Disputes over care in nursing homes and other long-term care facilities will increasingly be decided in litigation, rather than arbitration, as a result of new federal regulations banning pre-dispute arbitration agreements in facilities that participate in the Medicare and Medicaid programs.

The Centers for Medicare & Medicaid Services (CMS), an office of the U.S. Department of Health and Human Services, on Tuesday published new, sweeping regulations that govern long-term care. In addition to the new rule on arbitration agreements, the regulations make major revisions to rules regarding staffing, care planning and many other aspects of long-term care. The regulations set standards for participation in Medicare and Medicaid and do not apply to facilities that do not participate.

Long-term care facilities using arbitration agreements should review their agreements, and their procedures for executing them with residents or residents’ representatives, to ensure compliance with the new rules.

The new arbitration rules take effect November 28, 2016. They do not apply retroactively and have no legal effect on the enforceability of existing pre-dispute arbitration agreements.

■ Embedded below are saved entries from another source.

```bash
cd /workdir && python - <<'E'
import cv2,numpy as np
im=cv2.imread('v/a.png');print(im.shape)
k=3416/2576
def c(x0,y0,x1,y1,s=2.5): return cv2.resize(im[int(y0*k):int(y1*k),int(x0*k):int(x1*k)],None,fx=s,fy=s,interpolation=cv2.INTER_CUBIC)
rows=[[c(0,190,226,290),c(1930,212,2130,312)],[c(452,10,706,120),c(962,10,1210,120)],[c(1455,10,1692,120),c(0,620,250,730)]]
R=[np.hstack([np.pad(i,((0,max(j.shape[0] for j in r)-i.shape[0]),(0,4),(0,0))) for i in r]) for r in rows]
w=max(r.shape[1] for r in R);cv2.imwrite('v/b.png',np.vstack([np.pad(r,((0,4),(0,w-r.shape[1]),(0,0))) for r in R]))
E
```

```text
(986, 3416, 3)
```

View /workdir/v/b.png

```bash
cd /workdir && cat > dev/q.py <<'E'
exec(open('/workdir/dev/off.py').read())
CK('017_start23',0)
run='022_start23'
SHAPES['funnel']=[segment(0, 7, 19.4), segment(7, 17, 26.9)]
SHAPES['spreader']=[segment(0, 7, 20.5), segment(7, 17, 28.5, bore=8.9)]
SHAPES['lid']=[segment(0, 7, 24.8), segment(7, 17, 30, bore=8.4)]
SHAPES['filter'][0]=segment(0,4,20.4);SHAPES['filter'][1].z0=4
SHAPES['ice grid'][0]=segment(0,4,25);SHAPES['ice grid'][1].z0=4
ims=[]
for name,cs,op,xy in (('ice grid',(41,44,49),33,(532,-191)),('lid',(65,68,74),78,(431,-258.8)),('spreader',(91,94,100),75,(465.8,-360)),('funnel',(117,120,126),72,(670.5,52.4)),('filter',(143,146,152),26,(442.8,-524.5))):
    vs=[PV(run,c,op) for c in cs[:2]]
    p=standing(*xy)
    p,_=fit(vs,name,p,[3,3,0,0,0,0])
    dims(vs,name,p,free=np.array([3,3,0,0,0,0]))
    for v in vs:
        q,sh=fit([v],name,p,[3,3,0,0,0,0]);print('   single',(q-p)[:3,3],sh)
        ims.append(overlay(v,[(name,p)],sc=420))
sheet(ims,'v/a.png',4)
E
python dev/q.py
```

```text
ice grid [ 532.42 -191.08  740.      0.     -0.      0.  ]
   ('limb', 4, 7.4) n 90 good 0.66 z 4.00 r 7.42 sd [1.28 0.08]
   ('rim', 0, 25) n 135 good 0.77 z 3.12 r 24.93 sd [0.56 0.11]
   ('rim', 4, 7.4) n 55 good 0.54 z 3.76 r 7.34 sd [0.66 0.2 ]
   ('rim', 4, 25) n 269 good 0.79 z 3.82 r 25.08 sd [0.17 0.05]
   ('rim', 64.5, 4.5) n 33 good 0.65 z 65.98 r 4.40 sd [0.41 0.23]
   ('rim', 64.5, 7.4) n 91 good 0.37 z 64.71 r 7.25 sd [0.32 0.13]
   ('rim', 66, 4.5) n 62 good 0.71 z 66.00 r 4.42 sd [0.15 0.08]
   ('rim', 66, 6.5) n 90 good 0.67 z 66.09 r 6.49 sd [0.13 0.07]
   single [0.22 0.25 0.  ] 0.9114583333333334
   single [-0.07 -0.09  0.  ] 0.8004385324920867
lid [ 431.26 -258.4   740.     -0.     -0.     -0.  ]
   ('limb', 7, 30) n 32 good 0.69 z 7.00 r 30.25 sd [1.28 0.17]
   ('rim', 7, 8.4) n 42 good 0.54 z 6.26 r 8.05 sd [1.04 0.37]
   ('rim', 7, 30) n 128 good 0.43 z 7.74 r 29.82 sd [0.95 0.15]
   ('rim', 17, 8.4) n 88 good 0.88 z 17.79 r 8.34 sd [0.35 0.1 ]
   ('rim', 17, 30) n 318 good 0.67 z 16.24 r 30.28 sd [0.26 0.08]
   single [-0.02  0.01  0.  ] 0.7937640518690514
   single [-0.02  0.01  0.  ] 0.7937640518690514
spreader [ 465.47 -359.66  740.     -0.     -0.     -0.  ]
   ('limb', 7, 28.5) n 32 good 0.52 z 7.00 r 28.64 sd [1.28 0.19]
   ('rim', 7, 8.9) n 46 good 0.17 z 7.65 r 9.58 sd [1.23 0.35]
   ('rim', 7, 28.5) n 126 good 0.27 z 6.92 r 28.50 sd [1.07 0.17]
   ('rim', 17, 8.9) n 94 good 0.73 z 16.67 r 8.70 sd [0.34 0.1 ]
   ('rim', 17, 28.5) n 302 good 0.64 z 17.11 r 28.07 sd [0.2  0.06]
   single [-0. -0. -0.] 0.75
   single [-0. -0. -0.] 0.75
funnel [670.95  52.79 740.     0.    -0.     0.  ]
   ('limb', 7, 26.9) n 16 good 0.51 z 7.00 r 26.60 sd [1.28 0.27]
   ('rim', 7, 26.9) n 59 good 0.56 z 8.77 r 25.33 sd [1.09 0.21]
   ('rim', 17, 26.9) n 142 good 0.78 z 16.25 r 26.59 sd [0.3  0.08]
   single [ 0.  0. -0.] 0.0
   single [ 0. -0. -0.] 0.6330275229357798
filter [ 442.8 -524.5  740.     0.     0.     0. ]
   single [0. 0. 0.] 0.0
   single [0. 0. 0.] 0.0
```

The rules allow post-dispute arbitration agreements, but such agreements may only be entered into voluntarily, and not as a condition of remaining at the facility. The rules also require facilities to:

  • Explain the agreement to the resident in an understandable manner,
  • Have the resident acknowledge his or her understanding, and
  • Not include language discouraging or prohibiting residents from contacting government regulators.

CMS said it was prohibiting pre-dispute arbitration agreements because it found evidence that such agreements harm the quality of care for Medicare and Medicaid residents. The agency also said pre-dispute agreements were “fundamentally unfair” because it is “almost impossible” for residents or their decision-makers to give fully informed and voluntary consent before a dispute has arisen. CMS also stated that Medicare and Medicaid beneficiaries are old and disabled or ill, often lack resources to litigate, and have less bargaining power than long-term care facilities. For these reasons, CMS has determined that pre-dispute agreements are, by definition, unconscionable.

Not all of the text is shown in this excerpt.